Time is an important factor affecting the mass transfer rate of dyes during the adsorption process. ¹⁰⁷ At the beginning of adsorption, the adsorption rate of dye molecules by adsorbent is very fast. As time goes by, the adsorption rate gradually decreases and eventually reaches adsorption equilibrium. This is mainly due to the gradual reduction of active sites on the surface of the adsorbent as the adsorption reaction proceeds, and finally the adsorbent reaches the saturation state of adsorption capacity. Lebkiri et al. investigated the effect of adsorption time on the adsorption efficiency of crystal violet dye. The concentration of crystal violet dye rapidly decreased within 0–30 min after contact between anionic polyamide and dye solution. Beyond this time, the decrease in dye concentration slowed down and reached adsorption equilibrium within 180 min. ¹⁰⁸ Salman et al. ¹⁰⁹ found that the removal efficiency of chitosan coated cotton fiber composites for Remazol Brilliant Red F3B dye reached 75% within 90 min, and then the removal efficiency slowly increased, reaching equilibrium in about 150 min. It is worth noting that the time required to reach adsorption equilibrium is a key parameter in the practical application of adsorbents. The shorter the time to reach equilibrium, the higher the utilization efficiency of the adsorbent material in wastewater treatment. ¹¹⁰

Effect of initial dye concentration

Generally, the adsorption capacity of the adsorbent rises with the increase of initial dye concentration. Márquez et al. studied the adsorption capacity of the natural clayey composite for Basic Navy Blue 2RN dye and Drimaren Yellow Cl-2R dye with initial concentrations ranging from 10 to 60 mg·L⁻¹. They found that the adsorption capacity raised from 0.7 to 5.2 and from 0.8 to 5.7 mg·g⁻¹, respectively. ¹¹¹ Dahlan et al. ¹¹² reported that the adsorption capacity of modified metal-organic frame-5 increased with higher initial MB dye concentration. This phenomenon indicates that when the dye concentration is low, the active sites on the adsorbent surface cannot be fully utilized. With the increase of the initial dye concentration, the utilization rate of active sites of adsorbents increases, manifested as an increase in adsorption capacity. Nevertheless, when the active sites are almost completely occupied, that is, the adsorption capacity reaches saturation, further concentration increase cannot significantly improve the adsorption capacity.
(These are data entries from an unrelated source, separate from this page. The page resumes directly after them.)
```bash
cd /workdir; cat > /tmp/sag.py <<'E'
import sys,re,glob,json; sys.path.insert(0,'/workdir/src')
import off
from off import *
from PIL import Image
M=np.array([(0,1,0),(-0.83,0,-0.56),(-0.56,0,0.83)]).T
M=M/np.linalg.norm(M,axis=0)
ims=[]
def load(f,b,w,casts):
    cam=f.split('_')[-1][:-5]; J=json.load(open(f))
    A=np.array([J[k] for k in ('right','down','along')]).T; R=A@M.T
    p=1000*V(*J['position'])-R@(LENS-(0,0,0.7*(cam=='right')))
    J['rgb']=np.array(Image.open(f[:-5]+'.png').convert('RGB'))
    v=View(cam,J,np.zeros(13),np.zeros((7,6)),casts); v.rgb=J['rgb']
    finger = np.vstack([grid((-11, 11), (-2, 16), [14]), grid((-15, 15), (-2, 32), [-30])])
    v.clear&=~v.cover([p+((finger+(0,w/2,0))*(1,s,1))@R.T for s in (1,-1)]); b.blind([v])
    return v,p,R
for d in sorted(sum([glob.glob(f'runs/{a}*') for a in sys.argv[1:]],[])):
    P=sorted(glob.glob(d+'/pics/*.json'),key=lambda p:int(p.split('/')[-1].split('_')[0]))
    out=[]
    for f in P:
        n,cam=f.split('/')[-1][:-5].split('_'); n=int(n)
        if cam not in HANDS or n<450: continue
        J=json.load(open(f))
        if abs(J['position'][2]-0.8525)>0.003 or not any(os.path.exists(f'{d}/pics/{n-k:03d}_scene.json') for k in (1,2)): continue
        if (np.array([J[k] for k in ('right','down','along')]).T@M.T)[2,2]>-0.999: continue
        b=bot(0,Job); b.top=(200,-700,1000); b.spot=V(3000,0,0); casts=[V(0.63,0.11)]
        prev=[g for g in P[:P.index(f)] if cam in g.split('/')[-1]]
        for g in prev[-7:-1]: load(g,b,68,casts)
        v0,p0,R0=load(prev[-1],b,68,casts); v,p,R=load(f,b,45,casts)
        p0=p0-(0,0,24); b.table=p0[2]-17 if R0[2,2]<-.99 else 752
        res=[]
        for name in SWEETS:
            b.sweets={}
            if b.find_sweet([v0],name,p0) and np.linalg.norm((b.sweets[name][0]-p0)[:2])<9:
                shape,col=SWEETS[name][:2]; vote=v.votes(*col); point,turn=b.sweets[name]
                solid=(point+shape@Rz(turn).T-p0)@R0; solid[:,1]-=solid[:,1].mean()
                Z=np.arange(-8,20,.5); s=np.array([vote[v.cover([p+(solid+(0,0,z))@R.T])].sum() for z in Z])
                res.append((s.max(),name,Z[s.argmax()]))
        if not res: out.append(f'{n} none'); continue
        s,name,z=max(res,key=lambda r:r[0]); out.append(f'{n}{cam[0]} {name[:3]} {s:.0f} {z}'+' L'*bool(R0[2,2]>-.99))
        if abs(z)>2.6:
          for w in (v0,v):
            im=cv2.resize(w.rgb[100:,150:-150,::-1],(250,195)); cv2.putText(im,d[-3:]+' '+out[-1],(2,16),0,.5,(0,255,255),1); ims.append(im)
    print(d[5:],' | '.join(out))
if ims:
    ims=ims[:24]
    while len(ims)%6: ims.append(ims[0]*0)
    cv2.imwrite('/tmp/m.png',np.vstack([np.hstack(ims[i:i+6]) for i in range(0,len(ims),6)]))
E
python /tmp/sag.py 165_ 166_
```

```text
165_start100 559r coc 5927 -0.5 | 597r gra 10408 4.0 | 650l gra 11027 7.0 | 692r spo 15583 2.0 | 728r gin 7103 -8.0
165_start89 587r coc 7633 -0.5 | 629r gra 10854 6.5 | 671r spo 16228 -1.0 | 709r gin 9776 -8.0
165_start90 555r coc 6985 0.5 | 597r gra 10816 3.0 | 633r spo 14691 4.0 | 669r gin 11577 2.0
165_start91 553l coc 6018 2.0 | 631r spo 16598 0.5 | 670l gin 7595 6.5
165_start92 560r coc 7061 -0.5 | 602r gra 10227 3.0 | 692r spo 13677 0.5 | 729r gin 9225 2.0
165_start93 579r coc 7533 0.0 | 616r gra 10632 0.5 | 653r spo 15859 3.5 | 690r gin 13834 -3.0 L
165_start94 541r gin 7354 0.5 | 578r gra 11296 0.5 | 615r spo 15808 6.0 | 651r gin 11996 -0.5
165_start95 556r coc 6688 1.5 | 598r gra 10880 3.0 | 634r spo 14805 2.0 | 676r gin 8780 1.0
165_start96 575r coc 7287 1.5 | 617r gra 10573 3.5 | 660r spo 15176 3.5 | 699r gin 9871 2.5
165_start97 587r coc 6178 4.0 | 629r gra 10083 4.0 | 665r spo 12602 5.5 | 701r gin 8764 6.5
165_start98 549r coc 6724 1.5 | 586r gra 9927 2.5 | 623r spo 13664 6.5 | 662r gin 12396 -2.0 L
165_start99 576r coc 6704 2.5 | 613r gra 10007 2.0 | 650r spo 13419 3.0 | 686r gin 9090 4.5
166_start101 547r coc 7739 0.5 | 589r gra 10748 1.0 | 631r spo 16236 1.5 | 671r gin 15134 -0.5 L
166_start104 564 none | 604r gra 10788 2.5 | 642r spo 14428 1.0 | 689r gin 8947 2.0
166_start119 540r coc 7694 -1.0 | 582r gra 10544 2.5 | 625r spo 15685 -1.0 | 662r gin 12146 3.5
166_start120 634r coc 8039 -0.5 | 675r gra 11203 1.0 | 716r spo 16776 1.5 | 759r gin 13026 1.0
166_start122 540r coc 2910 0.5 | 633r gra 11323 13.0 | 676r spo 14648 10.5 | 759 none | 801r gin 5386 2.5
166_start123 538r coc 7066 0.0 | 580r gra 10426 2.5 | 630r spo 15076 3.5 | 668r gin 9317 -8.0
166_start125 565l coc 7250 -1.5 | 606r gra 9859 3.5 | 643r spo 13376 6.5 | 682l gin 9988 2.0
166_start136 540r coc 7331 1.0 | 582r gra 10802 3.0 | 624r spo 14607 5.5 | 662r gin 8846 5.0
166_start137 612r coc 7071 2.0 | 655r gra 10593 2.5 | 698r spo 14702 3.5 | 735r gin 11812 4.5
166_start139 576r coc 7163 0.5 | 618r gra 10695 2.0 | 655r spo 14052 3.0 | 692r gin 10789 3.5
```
Effect of adsorbent dosage

The dye removal rate generally increases with the increase of the adsorbent dosage. An increase in the adsorbent dosage leads to an increase in both the specific surface area and active sites, which is beneficial for the adsorption of dyes. ¹¹³ Lebkiri et al. ¹⁰⁸ reported that increasing the dosage of anionic polyacrylamide from 0.007 to 0.039 g resulted in an increase in dye removal efficiency from approximately 60%–97%. However, increasing the adsorbent dosage can lead to a decrease in adsorption capacity. Due to the decrease in the amount of the dye adsorbed by the adsorbent per unit weight, the utilization efficiency of active sites decreases. Sadaf and Bhatti ¹¹⁴ varied the biosorbent dose from 0.05 to 0.3 g·50 mL⁻¹ and the highest adsorption capacity of the biosorbent was found when the dosage was 0.05 g·50 mL⁻¹. Therefore, in practical applications, the selection of adsorbent dosage should take into account both dye removal rate and adsorbent utilization efficiency.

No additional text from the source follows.